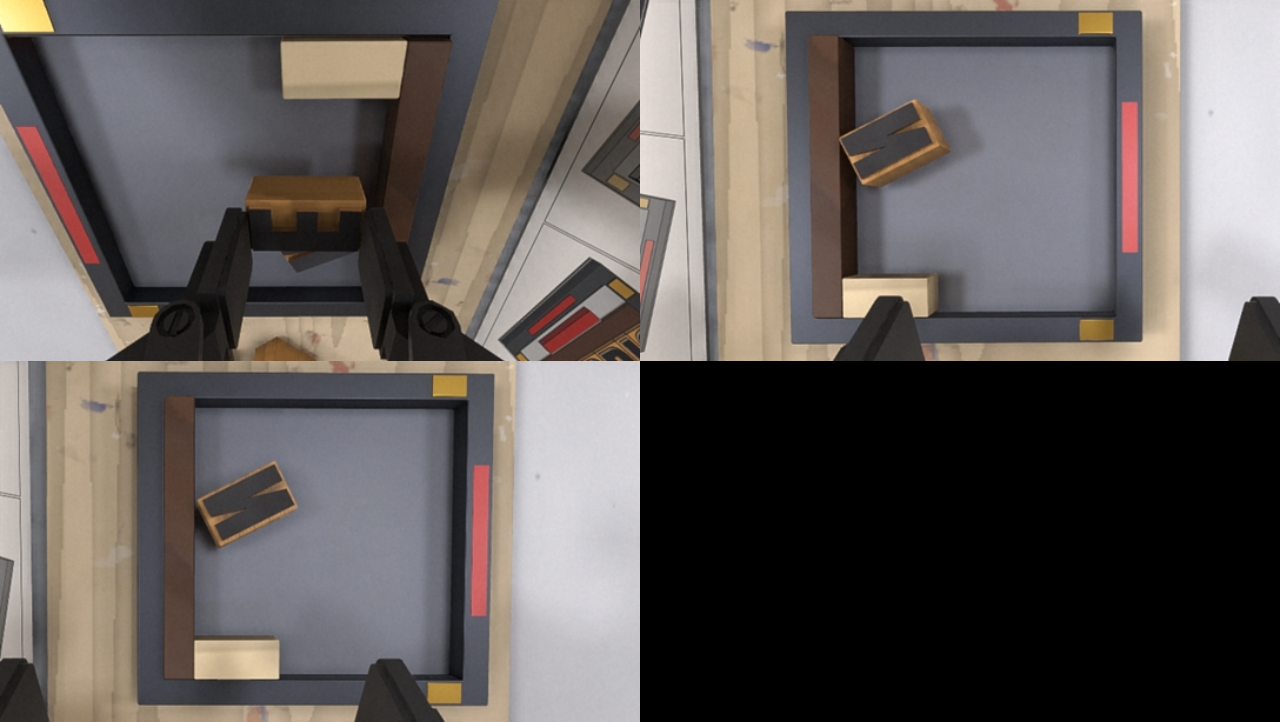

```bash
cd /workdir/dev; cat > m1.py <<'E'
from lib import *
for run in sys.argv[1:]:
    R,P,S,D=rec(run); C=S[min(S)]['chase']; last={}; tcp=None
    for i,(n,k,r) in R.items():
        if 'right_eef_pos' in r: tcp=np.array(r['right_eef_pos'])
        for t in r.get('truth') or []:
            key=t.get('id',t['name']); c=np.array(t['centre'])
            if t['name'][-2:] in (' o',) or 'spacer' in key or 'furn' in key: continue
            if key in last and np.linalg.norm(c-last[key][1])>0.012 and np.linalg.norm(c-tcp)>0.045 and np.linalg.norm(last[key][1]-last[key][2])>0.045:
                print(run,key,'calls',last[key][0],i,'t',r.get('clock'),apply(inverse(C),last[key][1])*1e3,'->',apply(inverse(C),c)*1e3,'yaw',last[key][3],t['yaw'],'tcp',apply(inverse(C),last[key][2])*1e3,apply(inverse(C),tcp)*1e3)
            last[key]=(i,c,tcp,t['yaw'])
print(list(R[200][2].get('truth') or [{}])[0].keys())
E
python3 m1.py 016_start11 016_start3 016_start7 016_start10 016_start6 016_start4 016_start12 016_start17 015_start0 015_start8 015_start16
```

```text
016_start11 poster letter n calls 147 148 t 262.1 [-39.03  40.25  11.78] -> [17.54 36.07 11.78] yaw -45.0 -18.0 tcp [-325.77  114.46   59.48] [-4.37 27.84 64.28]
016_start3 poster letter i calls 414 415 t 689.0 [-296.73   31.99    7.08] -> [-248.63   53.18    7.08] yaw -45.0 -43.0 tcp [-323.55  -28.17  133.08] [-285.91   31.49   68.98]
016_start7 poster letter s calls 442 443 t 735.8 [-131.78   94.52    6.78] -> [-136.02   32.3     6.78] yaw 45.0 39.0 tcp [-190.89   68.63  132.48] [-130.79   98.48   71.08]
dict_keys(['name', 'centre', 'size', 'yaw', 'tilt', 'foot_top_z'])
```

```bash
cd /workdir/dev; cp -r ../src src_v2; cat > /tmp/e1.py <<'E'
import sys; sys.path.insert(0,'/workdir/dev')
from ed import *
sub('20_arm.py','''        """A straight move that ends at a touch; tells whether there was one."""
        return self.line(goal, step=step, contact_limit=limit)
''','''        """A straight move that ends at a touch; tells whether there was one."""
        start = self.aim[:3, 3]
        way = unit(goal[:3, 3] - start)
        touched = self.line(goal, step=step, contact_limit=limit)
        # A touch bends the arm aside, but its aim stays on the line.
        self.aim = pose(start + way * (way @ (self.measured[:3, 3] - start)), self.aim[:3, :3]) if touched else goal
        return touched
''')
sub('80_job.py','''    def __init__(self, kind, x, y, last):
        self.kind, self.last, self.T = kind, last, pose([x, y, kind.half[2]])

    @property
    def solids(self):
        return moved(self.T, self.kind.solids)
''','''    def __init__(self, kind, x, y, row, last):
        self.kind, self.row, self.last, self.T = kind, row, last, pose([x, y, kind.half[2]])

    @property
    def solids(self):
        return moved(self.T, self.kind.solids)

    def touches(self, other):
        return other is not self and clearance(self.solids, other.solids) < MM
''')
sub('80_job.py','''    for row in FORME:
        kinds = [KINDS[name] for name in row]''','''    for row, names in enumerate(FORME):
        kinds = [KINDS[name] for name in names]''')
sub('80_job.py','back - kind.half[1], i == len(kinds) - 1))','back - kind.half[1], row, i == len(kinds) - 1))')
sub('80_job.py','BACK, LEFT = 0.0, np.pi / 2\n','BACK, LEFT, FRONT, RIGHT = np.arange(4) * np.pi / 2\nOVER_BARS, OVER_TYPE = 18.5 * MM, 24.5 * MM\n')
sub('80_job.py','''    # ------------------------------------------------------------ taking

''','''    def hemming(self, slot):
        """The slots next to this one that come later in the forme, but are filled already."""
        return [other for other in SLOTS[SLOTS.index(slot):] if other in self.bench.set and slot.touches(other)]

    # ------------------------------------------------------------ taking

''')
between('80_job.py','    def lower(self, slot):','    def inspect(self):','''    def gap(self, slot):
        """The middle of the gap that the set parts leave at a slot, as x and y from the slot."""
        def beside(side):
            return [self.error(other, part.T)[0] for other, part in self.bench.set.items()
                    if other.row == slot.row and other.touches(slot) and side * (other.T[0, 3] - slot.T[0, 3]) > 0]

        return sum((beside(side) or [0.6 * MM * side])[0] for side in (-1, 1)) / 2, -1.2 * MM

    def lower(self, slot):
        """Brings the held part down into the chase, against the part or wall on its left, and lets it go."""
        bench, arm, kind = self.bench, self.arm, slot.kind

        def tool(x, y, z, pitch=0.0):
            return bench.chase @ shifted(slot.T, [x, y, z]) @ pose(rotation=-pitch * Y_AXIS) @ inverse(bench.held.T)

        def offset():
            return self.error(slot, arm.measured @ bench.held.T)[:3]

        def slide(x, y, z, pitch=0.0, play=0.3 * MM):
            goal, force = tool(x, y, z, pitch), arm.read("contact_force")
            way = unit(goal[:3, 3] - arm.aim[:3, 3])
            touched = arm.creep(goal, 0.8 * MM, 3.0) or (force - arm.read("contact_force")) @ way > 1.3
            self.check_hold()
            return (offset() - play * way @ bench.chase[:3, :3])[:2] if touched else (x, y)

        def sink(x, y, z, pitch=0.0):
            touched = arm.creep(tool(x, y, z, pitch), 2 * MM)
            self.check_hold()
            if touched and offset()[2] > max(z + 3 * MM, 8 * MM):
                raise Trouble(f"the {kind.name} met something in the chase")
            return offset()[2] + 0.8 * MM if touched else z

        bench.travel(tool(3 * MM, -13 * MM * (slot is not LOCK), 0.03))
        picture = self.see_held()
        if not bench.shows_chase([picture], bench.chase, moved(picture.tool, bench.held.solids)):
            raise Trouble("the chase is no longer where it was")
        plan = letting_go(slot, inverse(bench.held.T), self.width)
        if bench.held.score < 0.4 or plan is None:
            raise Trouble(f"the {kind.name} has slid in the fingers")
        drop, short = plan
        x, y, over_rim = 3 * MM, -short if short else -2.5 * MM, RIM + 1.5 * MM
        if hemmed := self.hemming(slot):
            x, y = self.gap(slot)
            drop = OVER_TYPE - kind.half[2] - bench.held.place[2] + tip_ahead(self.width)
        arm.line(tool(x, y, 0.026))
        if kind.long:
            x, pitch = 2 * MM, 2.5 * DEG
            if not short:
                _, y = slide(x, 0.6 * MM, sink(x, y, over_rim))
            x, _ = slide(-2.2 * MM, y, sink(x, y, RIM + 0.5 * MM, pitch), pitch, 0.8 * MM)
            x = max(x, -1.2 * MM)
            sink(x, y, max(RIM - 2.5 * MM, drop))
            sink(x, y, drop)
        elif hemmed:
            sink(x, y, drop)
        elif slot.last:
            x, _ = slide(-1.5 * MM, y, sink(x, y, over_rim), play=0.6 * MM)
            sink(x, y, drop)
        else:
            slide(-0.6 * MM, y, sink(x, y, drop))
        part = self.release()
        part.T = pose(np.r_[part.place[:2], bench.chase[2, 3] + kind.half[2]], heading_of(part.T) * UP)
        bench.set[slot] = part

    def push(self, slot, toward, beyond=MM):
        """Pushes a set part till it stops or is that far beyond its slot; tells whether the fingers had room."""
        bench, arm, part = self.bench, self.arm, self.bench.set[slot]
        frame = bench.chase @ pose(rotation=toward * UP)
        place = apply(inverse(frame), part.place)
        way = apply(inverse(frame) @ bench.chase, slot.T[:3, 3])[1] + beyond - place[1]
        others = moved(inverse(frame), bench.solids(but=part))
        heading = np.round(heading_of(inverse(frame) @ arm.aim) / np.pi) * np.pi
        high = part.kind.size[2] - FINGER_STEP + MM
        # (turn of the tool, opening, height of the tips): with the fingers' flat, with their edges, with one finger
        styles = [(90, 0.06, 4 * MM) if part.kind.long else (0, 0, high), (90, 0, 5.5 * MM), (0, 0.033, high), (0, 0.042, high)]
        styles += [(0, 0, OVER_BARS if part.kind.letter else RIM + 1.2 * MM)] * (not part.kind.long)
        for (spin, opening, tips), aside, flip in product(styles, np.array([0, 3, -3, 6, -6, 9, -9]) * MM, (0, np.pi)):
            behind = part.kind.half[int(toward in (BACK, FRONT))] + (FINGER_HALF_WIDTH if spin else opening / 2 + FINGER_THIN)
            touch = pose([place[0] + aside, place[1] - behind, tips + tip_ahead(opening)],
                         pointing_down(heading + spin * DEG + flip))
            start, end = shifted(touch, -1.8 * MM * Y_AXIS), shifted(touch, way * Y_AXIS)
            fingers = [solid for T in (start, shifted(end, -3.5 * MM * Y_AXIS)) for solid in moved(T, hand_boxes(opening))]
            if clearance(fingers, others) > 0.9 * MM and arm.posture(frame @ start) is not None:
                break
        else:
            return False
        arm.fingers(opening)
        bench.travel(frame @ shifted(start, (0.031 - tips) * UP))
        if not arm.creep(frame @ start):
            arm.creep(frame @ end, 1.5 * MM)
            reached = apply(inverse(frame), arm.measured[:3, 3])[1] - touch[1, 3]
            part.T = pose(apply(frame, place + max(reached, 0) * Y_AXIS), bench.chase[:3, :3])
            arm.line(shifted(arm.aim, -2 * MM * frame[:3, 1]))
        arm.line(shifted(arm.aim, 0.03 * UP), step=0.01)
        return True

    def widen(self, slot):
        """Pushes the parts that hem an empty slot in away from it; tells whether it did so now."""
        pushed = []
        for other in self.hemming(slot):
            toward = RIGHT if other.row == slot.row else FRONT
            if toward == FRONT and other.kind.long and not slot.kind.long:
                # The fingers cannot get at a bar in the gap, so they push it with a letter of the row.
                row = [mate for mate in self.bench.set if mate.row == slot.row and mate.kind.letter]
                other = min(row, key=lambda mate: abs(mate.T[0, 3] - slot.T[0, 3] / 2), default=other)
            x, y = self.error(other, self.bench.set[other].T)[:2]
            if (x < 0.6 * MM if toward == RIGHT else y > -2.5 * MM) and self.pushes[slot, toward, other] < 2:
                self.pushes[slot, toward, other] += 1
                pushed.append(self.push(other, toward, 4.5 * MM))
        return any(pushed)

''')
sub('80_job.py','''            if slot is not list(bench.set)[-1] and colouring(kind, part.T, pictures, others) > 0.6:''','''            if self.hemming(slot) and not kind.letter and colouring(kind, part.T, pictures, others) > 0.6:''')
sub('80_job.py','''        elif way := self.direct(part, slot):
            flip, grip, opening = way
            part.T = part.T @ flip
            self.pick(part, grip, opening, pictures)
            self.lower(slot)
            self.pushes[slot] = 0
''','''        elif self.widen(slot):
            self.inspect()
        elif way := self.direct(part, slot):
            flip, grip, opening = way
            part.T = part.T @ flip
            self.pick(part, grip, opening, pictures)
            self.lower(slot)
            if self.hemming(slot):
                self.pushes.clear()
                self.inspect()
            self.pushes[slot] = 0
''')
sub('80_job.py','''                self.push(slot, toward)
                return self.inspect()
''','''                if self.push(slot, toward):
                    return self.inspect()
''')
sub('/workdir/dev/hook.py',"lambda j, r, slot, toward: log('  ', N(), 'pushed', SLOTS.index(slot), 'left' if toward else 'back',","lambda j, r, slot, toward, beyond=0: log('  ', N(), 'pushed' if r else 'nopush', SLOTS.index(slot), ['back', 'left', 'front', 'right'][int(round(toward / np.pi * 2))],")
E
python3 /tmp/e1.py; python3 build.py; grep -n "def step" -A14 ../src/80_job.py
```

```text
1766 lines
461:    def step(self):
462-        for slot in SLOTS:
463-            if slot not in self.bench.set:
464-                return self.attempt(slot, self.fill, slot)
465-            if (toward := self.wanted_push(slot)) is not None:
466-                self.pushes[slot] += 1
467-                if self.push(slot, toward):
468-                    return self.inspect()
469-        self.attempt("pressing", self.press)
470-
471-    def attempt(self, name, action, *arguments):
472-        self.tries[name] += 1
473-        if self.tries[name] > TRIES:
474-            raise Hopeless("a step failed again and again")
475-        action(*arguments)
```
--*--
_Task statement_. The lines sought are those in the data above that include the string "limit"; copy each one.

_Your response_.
        return self.line(goal, step=step, contact_limit=limit)
        touched = self.line(goal, step=step, contact_limit=limit)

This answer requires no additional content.